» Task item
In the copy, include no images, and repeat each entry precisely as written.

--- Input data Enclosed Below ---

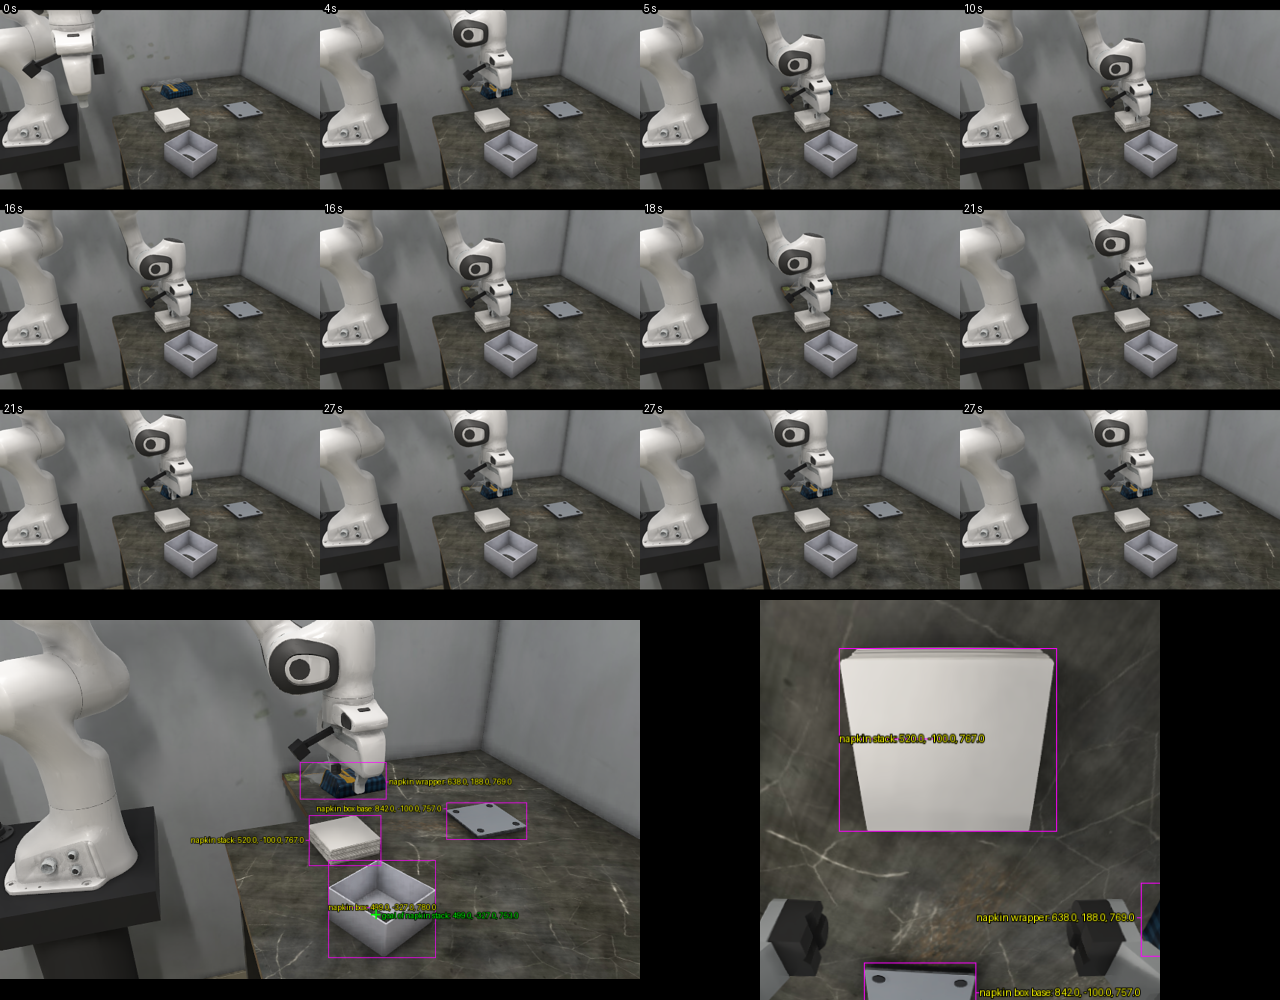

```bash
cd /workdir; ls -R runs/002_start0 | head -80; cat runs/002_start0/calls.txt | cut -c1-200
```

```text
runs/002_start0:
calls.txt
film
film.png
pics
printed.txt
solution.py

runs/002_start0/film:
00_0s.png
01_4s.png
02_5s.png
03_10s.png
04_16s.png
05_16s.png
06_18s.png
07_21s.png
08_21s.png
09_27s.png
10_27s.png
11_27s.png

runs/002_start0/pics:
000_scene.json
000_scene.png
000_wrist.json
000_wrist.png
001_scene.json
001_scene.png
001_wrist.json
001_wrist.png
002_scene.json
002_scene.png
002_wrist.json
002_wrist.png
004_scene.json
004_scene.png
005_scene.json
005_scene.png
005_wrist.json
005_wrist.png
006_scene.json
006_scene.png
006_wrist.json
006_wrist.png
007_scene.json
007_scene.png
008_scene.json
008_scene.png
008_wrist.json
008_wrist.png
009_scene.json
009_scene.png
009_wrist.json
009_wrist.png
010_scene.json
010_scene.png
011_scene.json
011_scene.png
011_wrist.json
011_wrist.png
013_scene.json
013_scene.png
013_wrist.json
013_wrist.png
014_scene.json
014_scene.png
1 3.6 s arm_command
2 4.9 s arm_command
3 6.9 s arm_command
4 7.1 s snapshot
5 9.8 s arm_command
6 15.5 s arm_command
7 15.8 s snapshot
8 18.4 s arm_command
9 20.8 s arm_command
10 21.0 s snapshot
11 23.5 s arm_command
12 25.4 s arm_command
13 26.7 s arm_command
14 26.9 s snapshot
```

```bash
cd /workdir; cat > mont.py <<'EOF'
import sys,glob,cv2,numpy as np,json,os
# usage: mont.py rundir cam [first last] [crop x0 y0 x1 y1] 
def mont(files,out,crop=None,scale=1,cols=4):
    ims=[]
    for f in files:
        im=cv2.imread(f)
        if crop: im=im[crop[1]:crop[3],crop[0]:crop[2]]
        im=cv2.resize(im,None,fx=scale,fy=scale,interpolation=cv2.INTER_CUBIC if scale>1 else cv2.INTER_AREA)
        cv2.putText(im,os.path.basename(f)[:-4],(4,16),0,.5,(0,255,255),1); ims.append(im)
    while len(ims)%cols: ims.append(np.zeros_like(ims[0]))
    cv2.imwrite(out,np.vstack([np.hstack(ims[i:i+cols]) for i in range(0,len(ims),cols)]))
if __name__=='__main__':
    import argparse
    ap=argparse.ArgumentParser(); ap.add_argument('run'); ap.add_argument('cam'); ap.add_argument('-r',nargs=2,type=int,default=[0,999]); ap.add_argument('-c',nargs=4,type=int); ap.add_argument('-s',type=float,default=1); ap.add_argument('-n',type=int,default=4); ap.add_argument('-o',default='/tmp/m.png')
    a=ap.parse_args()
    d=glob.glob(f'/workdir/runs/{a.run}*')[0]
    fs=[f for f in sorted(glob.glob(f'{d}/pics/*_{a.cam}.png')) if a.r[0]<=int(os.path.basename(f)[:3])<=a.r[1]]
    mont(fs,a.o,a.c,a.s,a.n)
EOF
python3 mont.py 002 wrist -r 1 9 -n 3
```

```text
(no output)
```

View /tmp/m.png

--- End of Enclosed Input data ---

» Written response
```bash
cd /workdir; ls -R runs/002_start0 | head -80; cat runs/002_start0/calls.txt | cut -c1-200
```

```text
runs/002_start0:
calls.txt
film
film.png
pics
printed.txt
solution.py

runs/002_start0/film:
00_0s.png
01_4s.png
02_5s.png
03_10s.png
04_16s.png
05_16s.png
06_18s.png
07_21s.png
08_21s.png
09_27s.png
10_27s.png
11_27s.png

runs/002_start0/pics:
000_scene.json
000_scene.png
000_wrist.json
000_wrist.png
001_scene.json
001_scene.png
001_wrist.json
001_wrist.png
002_scene.json
002_scene.png
002_wrist.json
002_wrist.png
004_scene.json
004_scene.png
005_scene.json
005_scene.png
005_wrist.json
005_wrist.png
006_scene.json
006_scene.png
006_wrist.json
006_wrist.png
007_scene.json
007_scene.png
008_scene.json
008_scene.png
008_wrist.json
008_wrist.png
009_scene.json
009_scene.png
009_wrist.json
009_wrist.png
010_scene.json
010_scene.png
011_scene.json
011_scene.png
011_wrist.json
011_wrist.png
013_scene.json
013_scene.png
013_wrist.json
013_wrist.png
014_scene.json
014_scene.png
1 3.6 s arm_command
2 4.9 s arm_command
3 6.9 s arm_command
4 7.1 s snapshot
5 9.8 s arm_command
6 15.5 s arm_command
7 15.8 s snapshot
8 18.4 s arm_command
9 20.8 s arm_command
10 21.0 s snapshot
11 23.5 s arm_command
12 25.4 s arm_command
13 26.7 s arm_command
14 26.9 s snapshot
```

```bash
cd /workdir; cat > mont.py <<'EOF'
import sys,glob,cv2,numpy as np,json,os
# usage: mont.py rundir cam [first last] [crop x0 y0 x1 y1] 
def mont(files,out,crop=None,scale=1,cols=4):
    ims=[]
    for f in files:
        im=cv2.imread(f)
        if crop: im=im[crop[1]:crop[3],crop[0]:crop[2]]
        im=cv2.resize(im,None,fx=scale,fy=scale,interpolation=cv2.INTER_CUBIC if scale>1 else cv2.INTER_AREA)
        cv2.putText(im,os.path.basename(f)[:-4],(4,16),0,.5,(0,255,255),1); ims.append(im)
    while len(ims)%cols: ims.append(np.zeros_like(ims[0]))
    cv2.imwrite(out,np.vstack([np.hstack(ims[i:i+cols]) for i in range(0,len(ims),cols)]))
if __name__=='__main__':
    import argparse
    ap=argparse.ArgumentParser(); ap.add_argument('run'); ap.add_argument('cam'); ap.add_argument('-r',nargs=2,type=int,default=[0,999]); ap.add_argument('-c',nargs=4,type=int); ap.add_argument('-s',type=float,default=1); ap.add_argument('-n',type=int,default=4); ap.add_argument('-o',default='/tmp/m.png')
    a=ap.parse_args()
    d=glob.glob(f'/workdir/runs/{a.run}*')[0]
    fs=[f for f in sorted(glob.glob(f'{d}/pics/*_{a.cam}.png')) if a.r[0]<=int(os.path.basename(f)[:3])<=a.r[1]]
    mont(fs,a.o,a.c,a.s,a.n)
EOF
python3 mont.py 002 wrist -r 1 9 -n 3
```

```text
(no output)
```

View /tmp/m.png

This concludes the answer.